Tuesday, April 16, 2024

‘Saltburn’ captures fans

By Kolin Kriner

“Saltburn”, directed by Emerald Fennell, took the world by storm with its masterful imagery, tone and cinematography. A brilliantly crafted story of disturbance, deceit, and classism, it walks a line of discomfort and humor, delivering dry comedy that works.

The superb ensemble cast delivers a jaw-dropping performance that weaves itself around the copious tone shifts throughout the movie. Barry Keoghan is a stand-out, heading the cast, really giving it his all to portray his character, Oliver Quick. The intensity and depth of the character, in all of his disturbing glory, is the driving force behind the plot. The supporting cast, primarily those playing the upper-class Catton family, delivers a comedic yet at times dark and uncomfortable performance that dives into the complexity of living a life where everything is handed to you on a silver platter. 

The imagery, score and cinematography work hand in hand to produce a beautifully crafted dark tone.
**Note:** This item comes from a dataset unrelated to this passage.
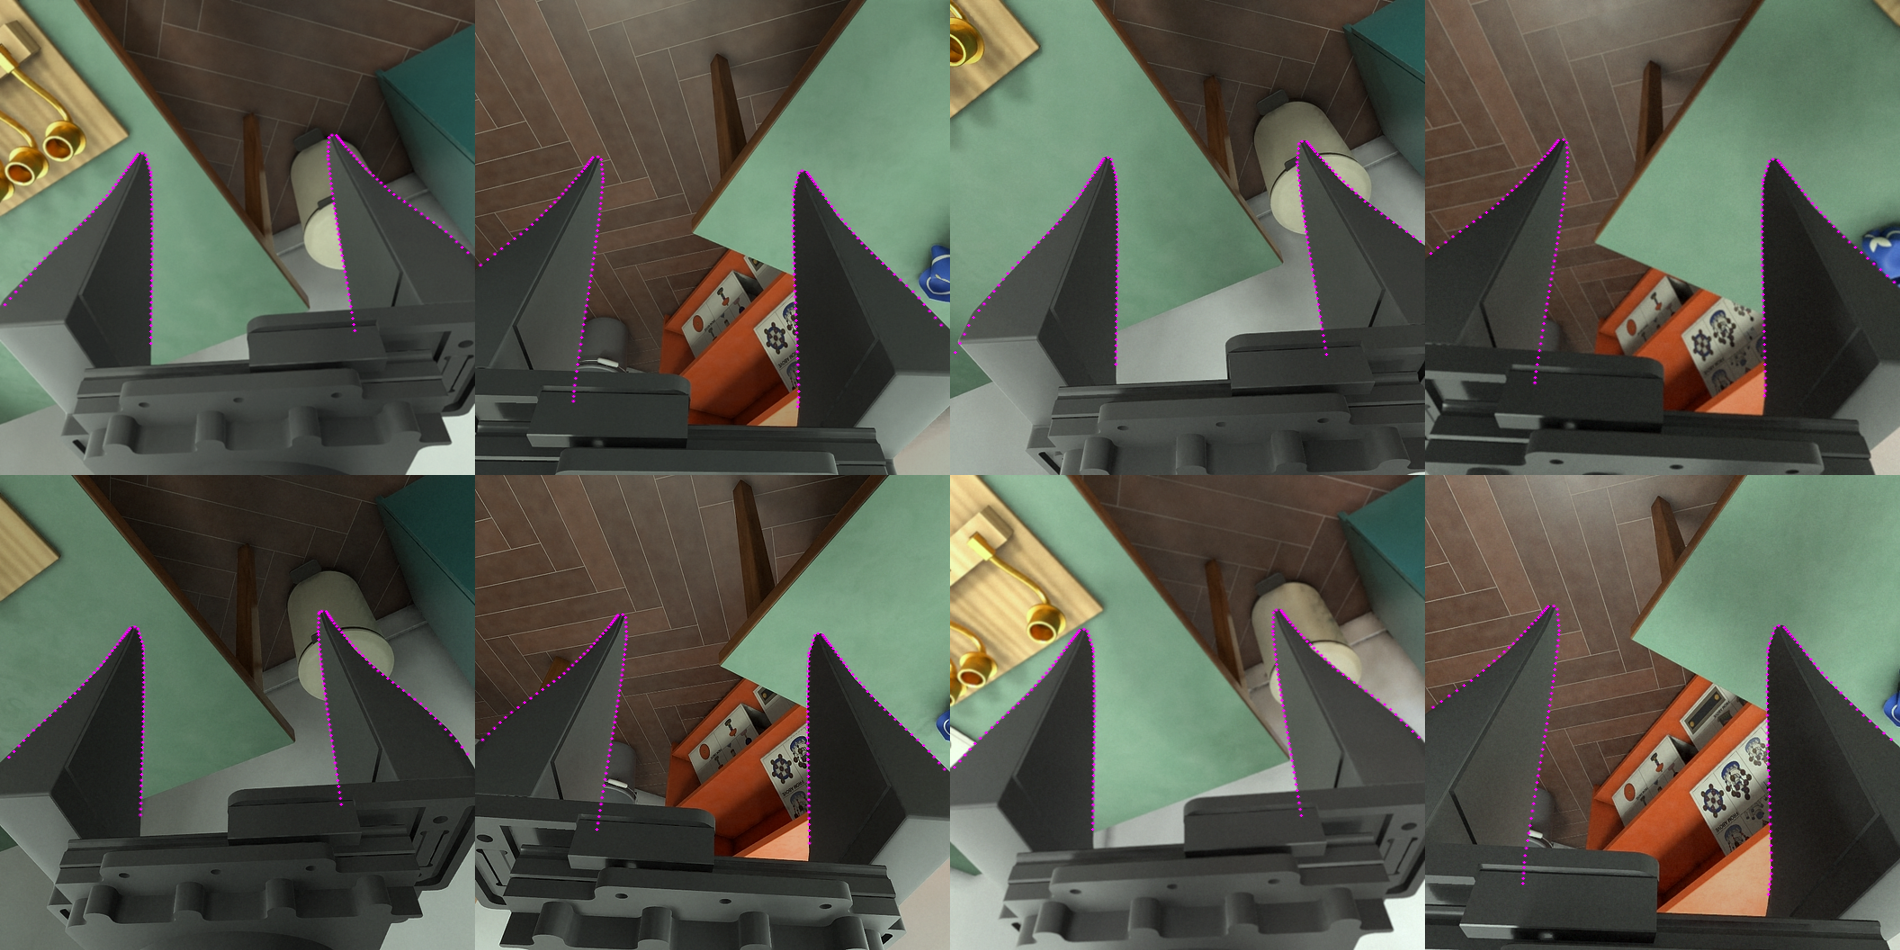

Imagery of windows as a device for seeing what life could be, mirrors showing personal reflection and character shifts, and the use of devils and angels to show a struggle between good and evil are heavily utilized. These are masterfully conveyed and shot to align with the tone and current state of mind the characters are in. The score transitions between being tense and lighthearted. This, along with the cinematography, which utilizes color symbolism, lighting and wide shots, brings out the uncomfortable tone of the film overall, while establishing the feeling of being in a fever dream. 

The film is sure to leave the audience stunned with its balance of being shocking yet laughter-ensuing. It is dark, twisted, mysterious and erotic while still bringing so much humor and devastatingly memorable scenes. It is unique yet insane. The movie is best without any spoilers as it will give way to many reactions of “did that actually just happen?”